AHCJ – Association of Health Care Journalists

03/28/2024 | News release | Distributed by Public on 03/28/2024 15:38

Tool to help doctors discuss firearm violence with patients may inspire story ideas

Public domain photo by Robert Denty/CDC

Health care professionals are often on the frontlines of the firearm violence epidemic, caring for the thousands of people who are shot each year. They also overwhelmingly agree that preventing firearm injuries is within their abilities.

"As physicians and healers, we are committed to ending firearm violence by advocating for common-sense, evidence-based solutions," said former AMA president Jack Resneck Jr., M.D., at a 2022 organizational meeting.

In 2019, the California Firearm Violence Research Center at UC Davis created the BulletPoints Project, through a California State Assembly bill, to teach "medical and mental health care providers how to reduce the risk of firearm injury in their patients.

This valuable resource, which helps physicians talk about guns with their patients, also offers journalists an avenue for covering how those in the medical field can do their part to prevent firearm violence.

More about the BulletPoints Project

While the majority of clinicians feel they can prevent firearm injuries with their patients, according to the Project website, they say they don't routinely talk with patients about guns because of a lack of education on how to broach the subject. They also said they don't know what they'd do if they learned that a patient at risk had access to a gun, and that the topic is rarely covered in medical and nursing school curriculum.

The BulletPoints Project was created to fill that knowledge gap. The project created content that includes the epidemiology of firearm injury and death, individual and social determinants of risk, the basics of firearms, the risks and benefits of having firearms in the home, best practices for talking with at-risk patients about safety, safe storage counseling and other intervention tools for clinicians.

Their materials and online resources offer continuing education courses, online videos, webinars and lectures, journal club guides and case-based learning modules.

These resources may also inspire many health care stories.
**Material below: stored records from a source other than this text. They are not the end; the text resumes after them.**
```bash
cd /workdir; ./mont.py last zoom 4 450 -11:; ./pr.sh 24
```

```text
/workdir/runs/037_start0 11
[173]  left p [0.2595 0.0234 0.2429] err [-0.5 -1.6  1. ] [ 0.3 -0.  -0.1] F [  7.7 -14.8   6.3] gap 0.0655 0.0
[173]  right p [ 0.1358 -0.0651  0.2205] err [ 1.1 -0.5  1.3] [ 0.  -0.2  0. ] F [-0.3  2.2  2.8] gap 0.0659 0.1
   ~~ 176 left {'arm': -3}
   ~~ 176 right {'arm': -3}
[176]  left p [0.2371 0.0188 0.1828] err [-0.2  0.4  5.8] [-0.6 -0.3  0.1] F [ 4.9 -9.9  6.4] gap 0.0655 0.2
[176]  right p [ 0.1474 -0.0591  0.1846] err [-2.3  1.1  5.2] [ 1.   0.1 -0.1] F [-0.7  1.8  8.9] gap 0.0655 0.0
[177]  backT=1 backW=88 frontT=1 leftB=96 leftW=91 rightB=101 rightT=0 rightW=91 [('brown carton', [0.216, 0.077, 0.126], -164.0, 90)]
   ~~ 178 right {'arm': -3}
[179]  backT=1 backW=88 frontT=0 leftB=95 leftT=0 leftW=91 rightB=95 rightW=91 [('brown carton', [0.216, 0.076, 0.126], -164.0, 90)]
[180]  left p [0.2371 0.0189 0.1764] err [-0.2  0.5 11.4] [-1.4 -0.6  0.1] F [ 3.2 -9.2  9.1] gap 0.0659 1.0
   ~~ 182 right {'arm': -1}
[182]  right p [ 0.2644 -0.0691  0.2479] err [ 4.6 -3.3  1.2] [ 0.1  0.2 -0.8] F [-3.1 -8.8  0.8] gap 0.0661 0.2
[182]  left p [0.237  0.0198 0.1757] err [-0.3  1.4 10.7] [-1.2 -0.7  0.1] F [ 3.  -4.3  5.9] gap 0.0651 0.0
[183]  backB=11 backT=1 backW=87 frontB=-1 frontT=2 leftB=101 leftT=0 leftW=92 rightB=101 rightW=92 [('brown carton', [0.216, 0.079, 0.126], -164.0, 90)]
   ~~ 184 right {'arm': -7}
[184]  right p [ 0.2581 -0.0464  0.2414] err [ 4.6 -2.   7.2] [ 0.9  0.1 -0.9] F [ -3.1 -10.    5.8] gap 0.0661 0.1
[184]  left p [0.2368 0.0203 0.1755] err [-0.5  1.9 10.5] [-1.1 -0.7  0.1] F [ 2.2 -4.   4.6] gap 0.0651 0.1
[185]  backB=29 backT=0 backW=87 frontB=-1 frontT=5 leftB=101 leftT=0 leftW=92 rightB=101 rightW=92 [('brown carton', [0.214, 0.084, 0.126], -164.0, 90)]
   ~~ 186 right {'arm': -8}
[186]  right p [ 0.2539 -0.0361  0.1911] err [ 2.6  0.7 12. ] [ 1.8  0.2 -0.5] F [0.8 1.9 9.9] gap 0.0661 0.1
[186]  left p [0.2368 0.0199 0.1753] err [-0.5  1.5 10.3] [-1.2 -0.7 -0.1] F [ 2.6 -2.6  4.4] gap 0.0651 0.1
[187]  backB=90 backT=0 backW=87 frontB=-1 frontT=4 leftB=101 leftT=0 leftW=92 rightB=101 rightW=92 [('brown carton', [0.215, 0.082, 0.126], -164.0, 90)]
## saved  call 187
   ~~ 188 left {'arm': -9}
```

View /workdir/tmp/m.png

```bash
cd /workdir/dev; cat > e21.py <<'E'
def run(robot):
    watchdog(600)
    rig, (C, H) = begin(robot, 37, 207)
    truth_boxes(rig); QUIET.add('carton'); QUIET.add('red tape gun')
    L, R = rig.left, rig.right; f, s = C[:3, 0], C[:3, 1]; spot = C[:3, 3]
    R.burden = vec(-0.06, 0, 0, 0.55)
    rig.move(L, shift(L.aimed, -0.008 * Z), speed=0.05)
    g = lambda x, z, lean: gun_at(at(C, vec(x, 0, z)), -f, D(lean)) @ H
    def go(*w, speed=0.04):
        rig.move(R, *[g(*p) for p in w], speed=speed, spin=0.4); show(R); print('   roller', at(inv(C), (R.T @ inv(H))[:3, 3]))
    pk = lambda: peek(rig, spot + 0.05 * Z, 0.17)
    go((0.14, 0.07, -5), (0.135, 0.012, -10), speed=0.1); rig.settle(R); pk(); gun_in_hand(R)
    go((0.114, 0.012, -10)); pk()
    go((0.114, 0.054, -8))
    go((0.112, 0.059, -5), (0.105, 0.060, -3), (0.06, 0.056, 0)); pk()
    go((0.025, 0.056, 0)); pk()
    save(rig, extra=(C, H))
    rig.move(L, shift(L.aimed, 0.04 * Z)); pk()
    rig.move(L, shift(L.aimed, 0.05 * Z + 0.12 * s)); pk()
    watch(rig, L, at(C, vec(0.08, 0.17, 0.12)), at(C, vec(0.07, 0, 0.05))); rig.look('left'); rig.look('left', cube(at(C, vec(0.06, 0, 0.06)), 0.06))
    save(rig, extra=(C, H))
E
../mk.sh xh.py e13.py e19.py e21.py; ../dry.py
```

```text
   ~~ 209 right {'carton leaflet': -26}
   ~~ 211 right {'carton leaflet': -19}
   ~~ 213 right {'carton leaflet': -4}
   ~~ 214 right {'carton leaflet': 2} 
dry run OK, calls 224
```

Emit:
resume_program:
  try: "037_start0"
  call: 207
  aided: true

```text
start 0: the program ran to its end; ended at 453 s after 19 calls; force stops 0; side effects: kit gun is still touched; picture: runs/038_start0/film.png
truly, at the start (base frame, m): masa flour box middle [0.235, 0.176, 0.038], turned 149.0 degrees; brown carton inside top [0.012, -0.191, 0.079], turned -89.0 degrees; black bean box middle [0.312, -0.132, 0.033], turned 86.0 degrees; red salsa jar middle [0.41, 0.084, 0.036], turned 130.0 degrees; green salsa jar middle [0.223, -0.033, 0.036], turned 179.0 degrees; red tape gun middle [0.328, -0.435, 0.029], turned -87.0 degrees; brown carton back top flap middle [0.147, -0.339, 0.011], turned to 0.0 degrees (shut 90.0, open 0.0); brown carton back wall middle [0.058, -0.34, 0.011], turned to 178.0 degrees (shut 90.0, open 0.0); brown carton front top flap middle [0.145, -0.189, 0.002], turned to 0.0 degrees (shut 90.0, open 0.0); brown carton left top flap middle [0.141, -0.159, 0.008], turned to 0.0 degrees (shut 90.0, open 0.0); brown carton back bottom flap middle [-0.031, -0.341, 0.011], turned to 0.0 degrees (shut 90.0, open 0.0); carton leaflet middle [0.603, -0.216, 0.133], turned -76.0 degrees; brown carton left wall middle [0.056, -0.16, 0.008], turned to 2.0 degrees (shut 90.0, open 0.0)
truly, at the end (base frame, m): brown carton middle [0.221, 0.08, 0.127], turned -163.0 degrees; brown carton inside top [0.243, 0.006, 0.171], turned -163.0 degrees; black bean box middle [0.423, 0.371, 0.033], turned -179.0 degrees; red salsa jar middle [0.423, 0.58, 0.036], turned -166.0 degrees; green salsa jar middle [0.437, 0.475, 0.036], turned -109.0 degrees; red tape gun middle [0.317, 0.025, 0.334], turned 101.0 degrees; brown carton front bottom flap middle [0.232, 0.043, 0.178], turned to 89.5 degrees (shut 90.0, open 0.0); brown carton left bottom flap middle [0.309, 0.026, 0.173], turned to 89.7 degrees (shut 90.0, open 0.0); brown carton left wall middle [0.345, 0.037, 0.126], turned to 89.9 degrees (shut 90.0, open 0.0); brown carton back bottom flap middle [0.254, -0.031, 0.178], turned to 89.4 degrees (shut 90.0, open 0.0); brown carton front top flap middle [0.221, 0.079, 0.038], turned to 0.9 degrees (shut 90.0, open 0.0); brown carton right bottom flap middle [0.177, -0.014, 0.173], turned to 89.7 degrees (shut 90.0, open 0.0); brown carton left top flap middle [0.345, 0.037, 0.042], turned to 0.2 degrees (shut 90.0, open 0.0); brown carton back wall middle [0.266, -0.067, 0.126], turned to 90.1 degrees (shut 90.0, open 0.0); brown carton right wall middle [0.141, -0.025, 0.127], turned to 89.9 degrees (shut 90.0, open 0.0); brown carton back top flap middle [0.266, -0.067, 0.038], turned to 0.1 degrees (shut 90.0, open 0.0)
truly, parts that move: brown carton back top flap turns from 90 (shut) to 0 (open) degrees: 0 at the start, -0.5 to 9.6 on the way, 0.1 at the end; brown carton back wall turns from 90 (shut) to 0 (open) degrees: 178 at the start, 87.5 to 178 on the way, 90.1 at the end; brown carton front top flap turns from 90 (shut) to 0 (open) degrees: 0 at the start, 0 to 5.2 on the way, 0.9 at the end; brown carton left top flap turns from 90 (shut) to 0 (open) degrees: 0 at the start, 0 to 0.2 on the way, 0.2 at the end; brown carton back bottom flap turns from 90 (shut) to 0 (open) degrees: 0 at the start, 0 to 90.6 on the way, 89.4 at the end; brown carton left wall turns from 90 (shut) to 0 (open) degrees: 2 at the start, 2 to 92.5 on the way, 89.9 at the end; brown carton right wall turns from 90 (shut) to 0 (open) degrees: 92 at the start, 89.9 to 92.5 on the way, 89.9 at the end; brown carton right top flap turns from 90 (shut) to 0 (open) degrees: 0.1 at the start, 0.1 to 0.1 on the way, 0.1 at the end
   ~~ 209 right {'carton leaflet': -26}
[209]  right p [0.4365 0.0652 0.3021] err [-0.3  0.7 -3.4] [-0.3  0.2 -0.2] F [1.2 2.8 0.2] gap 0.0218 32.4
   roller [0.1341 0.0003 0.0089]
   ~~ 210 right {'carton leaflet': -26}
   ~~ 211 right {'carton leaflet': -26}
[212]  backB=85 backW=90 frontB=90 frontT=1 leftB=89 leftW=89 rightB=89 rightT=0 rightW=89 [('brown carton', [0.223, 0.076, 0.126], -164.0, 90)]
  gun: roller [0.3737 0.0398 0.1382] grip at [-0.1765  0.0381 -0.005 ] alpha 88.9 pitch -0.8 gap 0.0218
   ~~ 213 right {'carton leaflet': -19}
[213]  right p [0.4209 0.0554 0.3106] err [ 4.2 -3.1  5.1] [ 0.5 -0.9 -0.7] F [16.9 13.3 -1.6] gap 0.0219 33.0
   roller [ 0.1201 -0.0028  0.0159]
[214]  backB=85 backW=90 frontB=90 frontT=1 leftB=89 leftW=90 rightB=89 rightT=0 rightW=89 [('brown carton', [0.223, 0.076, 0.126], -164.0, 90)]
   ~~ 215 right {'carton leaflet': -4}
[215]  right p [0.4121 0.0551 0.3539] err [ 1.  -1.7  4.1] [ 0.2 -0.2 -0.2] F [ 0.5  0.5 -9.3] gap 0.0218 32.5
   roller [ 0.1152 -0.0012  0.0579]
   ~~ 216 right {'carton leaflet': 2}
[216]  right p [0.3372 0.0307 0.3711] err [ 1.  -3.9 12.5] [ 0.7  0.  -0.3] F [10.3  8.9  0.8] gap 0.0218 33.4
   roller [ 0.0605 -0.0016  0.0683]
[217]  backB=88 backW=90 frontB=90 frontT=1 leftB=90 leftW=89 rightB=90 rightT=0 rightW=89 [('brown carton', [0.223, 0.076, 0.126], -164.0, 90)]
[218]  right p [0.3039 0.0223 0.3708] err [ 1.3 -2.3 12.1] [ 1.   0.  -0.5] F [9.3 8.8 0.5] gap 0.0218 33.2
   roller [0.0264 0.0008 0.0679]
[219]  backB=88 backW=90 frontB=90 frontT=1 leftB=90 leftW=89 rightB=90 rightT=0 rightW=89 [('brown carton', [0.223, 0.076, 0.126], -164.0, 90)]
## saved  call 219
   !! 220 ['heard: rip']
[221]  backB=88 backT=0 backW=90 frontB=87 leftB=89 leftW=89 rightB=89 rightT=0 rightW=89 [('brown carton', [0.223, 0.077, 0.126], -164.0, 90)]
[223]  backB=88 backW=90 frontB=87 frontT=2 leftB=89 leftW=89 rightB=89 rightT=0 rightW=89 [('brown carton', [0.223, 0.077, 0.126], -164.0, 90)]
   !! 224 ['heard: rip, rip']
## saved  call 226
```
For example, they offer clinical scenarios for doctors to use, such as counseling veterans on access to guns and their elevated risk for suicide. They also have a guide for pediatricians talking to parents about preventing unintentional shootings involving children, who are at a high risk for that type of shooting.

When reporting on veteran suicide or unintentional shootings involving children, the role a doctor can play is an important angle.

These are also helpful resources for health care journalists covering how medical professionals can do their part to prevent firearm injuries and deaths and offer clinicians practical ways to help prevent firearm violence among their patients.

"Clinicians can play a crucial role in reducing unintentional firearm injury," the guide reads. "Nonetheless, few providers have conversations with patients about the risks, or provide guidance to families about safer storage. In fact, survey research suggests that fewer than 8% of US gun owners who live with children have ever had a clinician speak with them about firearm safety."

The guide also walks a clinician through talking about safe storage with a parent: keep the gun unloaded, locked up and separate from ammunition, which should also be locked up.